If you do not collaborate, you’ll stand alone and get outcompeted by companies that do collective thinking and actions, illustrated by the partnership between KBC and Teamleader (article in Dutch) to prepay your unpaid invoices as an SME. Whether you like it or not, customers prefer convenience and experience, and they will choose the company offering the best of both.
There are many ways to do this. Here are some tips from the book as well as myself:
- Ask your staff for ideas and input on reorganising, restructuring, rethinking and reformulating flows, products, services, and more. You all want to achieve the same goal, so why not do it together instead of individually. Organise moments of collective thinking (brainstorms, planning, evaluating) and actions (ensembles, pairing).
- Try changes to company structure before you introduce new internal collaboration tools. Culture is the foundation of your adaptation. If you don’t create an environment that welcomes transformation, it will be tough to accomplish this. A tool is to do work more efficiently; it does not change your mindset.
- Before you change everything at once, first do some experiments on a small group. When successful, scale it up.
- Set out clear goals and let everyone decide how and with whom they can collaborate to reach them. Motivate people to work together on achieving goals. First, it will go slower; however, in the end, everybody wins: no more reviews necessary, you share knowledge speeding up the knowledge growth of the entire team, and more than one brain leads to better ideas in the end. Next to this, give these teams the autonomy to make decisions for themselves. This way, you empower small groups, shift decision-making and speed up the learning abilities of your staff. Give praise to the entire team/staff for their collaborative thinking and actions instead of rewarding people individually. All these actions make you a good and attractive employer.

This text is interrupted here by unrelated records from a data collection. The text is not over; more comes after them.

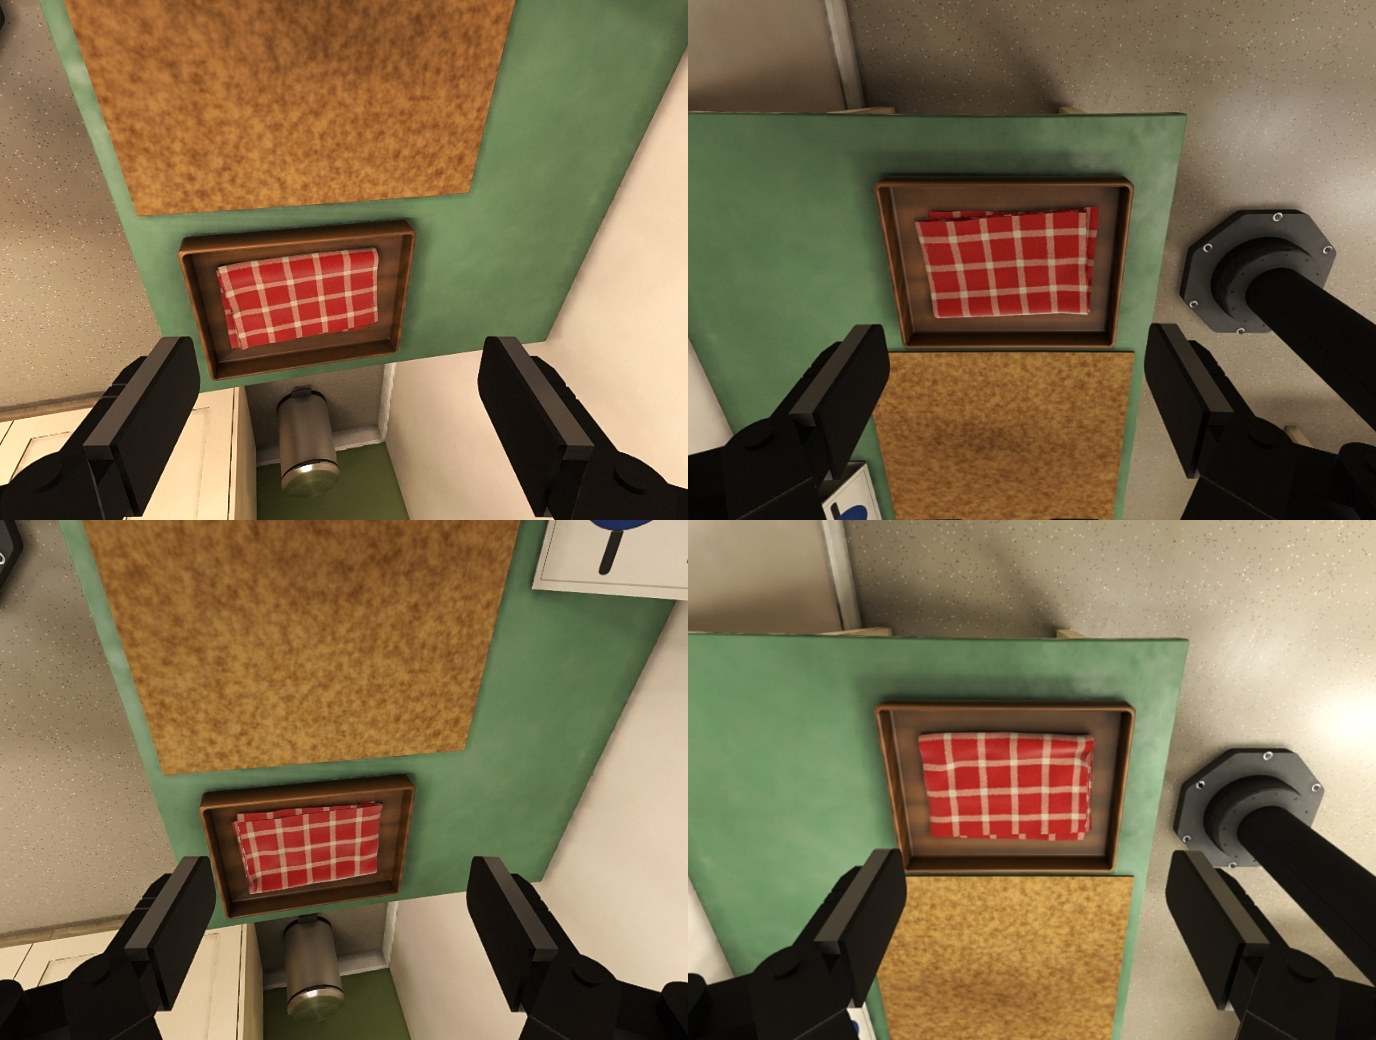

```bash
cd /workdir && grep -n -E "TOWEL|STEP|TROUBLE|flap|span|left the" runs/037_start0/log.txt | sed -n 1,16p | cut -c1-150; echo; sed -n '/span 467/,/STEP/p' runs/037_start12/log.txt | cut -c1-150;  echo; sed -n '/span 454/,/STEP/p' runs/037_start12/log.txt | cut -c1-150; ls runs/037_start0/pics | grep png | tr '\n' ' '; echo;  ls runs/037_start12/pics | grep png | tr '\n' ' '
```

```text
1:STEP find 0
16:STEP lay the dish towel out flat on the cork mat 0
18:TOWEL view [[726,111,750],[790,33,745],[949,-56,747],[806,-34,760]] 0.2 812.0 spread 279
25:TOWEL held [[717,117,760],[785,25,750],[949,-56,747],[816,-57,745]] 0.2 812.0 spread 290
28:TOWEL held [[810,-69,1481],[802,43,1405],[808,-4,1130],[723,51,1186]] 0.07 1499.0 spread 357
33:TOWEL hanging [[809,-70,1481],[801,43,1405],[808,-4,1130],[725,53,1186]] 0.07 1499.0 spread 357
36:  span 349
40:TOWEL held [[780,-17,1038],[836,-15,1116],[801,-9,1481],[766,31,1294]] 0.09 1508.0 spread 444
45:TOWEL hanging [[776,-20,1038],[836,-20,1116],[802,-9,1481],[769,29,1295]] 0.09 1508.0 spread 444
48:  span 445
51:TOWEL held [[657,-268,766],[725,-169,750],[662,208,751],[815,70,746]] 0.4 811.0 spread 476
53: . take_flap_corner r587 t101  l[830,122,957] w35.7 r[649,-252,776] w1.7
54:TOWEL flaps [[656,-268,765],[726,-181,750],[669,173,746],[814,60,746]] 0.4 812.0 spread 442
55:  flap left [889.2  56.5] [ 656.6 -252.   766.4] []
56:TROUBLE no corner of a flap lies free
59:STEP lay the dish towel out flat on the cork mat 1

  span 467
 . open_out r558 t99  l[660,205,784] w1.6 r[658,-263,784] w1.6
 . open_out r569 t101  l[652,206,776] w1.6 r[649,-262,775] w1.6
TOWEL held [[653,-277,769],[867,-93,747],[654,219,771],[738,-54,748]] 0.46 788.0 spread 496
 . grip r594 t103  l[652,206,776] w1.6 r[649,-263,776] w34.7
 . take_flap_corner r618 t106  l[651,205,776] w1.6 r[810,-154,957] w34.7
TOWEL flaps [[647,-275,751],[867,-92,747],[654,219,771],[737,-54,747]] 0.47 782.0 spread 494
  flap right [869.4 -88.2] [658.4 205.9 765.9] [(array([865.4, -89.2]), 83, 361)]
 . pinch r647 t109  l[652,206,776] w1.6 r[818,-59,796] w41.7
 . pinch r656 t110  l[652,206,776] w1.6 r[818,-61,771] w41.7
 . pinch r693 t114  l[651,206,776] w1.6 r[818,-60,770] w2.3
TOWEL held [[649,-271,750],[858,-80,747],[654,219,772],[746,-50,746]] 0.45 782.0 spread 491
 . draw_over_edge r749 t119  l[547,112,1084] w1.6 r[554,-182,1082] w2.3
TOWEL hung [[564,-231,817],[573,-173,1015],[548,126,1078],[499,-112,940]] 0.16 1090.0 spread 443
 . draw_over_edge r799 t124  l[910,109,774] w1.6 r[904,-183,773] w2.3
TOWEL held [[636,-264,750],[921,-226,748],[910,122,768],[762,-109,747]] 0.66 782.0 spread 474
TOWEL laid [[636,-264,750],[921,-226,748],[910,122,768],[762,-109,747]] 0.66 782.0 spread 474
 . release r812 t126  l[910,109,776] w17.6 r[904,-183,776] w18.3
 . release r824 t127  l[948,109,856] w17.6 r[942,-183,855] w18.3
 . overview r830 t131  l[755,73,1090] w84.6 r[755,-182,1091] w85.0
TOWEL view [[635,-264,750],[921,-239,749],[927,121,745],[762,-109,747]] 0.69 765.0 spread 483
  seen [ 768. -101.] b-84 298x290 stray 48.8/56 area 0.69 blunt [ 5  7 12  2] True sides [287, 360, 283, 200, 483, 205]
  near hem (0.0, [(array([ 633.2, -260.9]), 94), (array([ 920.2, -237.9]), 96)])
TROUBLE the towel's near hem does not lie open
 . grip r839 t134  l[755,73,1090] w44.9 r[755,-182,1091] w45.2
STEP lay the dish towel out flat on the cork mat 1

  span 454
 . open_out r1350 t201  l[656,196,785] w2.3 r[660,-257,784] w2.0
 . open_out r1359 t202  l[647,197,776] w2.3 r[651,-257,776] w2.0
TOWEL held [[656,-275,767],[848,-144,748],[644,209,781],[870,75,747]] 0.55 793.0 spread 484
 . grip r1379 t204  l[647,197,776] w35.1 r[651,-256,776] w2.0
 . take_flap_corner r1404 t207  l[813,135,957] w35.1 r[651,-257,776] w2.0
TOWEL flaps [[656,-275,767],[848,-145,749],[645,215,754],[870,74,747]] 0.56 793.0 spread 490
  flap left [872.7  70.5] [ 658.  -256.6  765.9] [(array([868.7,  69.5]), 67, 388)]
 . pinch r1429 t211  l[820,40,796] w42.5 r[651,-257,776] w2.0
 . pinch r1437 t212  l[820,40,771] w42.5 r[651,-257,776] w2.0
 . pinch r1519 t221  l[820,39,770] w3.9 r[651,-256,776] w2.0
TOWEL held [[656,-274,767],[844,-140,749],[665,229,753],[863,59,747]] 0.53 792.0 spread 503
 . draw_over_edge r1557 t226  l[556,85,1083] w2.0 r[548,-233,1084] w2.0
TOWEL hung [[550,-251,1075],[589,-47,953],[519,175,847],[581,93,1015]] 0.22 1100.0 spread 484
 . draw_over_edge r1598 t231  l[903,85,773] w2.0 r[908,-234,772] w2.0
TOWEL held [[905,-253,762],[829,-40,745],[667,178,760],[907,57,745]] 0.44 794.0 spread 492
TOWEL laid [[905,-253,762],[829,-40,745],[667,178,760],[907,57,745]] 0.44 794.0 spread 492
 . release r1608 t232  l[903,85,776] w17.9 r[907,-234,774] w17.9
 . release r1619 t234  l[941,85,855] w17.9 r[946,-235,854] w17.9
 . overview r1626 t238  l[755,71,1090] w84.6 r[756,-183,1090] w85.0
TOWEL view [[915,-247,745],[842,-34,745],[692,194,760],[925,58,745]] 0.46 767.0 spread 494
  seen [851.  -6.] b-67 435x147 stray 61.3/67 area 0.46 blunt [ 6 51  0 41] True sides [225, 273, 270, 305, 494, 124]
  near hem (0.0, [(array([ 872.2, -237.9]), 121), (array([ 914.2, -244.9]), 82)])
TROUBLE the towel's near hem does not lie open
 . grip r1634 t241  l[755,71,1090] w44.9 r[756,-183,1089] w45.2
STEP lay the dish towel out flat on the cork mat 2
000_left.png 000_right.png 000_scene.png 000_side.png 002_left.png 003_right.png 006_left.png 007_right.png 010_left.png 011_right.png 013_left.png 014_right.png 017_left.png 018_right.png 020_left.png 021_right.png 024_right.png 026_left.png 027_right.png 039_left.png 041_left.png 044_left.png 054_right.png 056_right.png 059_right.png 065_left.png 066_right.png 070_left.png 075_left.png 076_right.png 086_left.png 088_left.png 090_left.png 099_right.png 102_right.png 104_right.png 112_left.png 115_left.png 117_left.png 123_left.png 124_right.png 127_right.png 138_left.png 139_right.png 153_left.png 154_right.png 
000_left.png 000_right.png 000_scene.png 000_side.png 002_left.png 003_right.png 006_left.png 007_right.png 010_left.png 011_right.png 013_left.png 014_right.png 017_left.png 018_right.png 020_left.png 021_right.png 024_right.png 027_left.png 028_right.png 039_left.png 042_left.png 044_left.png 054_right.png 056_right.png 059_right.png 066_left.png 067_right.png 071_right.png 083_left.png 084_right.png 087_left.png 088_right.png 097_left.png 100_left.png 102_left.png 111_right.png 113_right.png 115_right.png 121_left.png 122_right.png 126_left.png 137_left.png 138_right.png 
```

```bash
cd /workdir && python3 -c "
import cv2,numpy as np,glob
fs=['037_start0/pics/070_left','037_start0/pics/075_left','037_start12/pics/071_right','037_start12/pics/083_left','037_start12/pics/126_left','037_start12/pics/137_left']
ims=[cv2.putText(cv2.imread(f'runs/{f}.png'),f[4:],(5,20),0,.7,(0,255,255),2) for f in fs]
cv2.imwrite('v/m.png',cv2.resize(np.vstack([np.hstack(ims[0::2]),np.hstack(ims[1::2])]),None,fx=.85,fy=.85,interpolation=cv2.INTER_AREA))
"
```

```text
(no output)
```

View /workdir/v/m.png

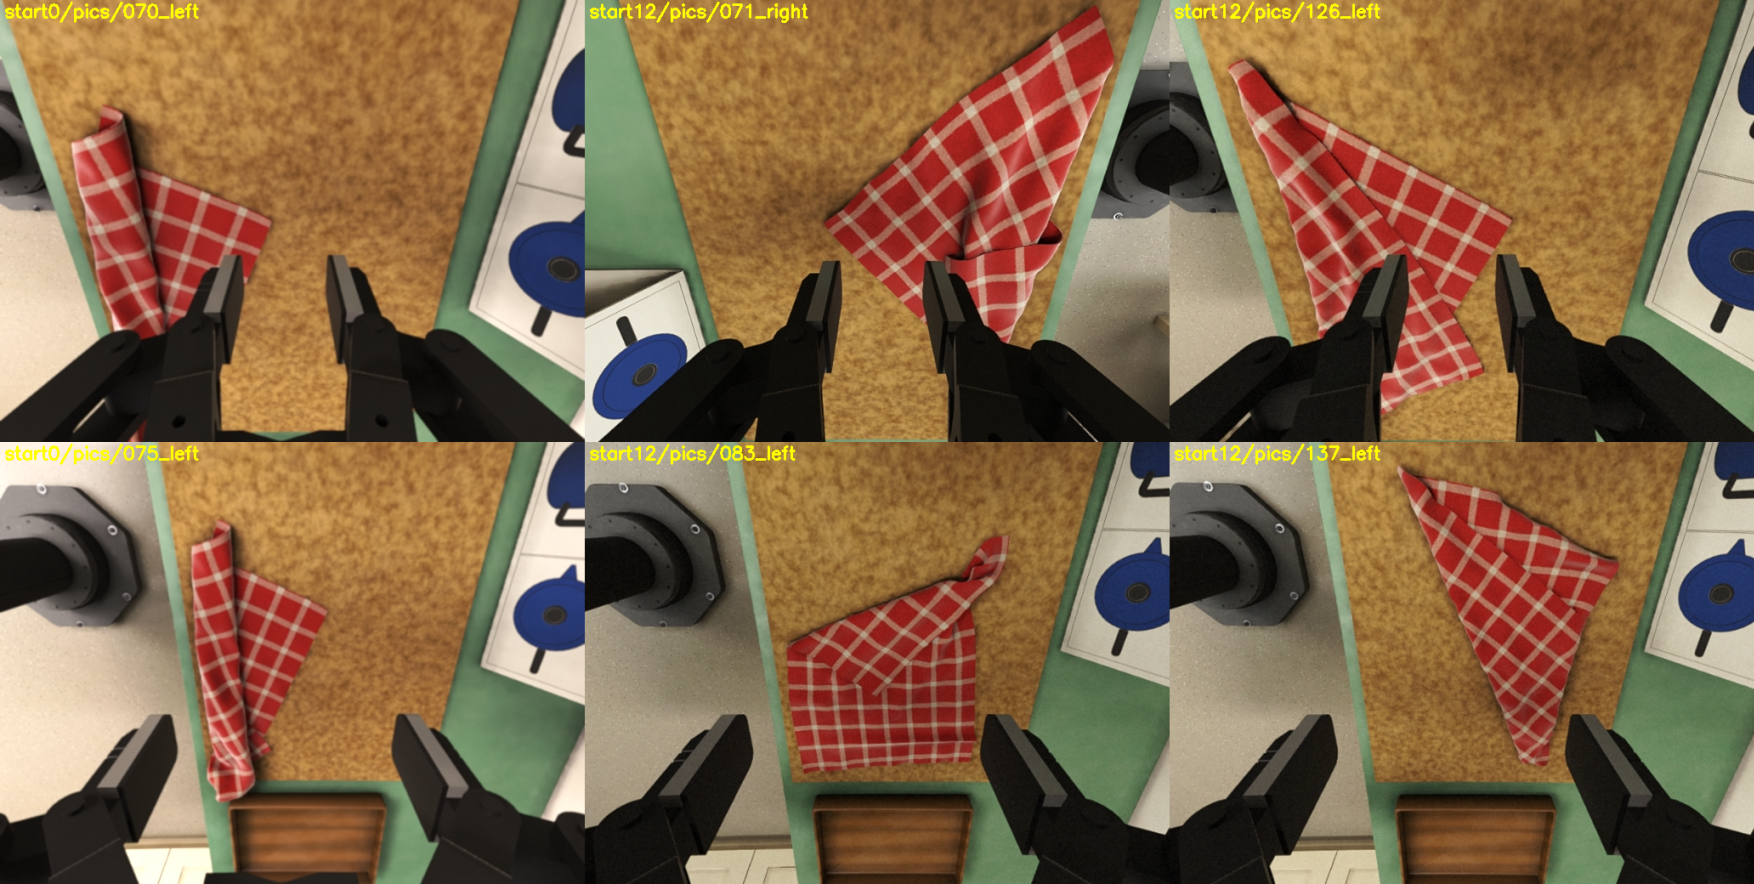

- Look for like-minded companies and check whether a partnership of collaborative thinking and actions is possible and gives an added value to both you and your customers and staff. You could also involve schools/universities to work more closely on training programmes, innovation processes, and various case studies.
I hope you enjoyed this first part. Curious about the following three pillars of the CARE principle? My article about agility will follow soon. Keep an eye on our website or subscribe to our RSS feed to get a notification once published.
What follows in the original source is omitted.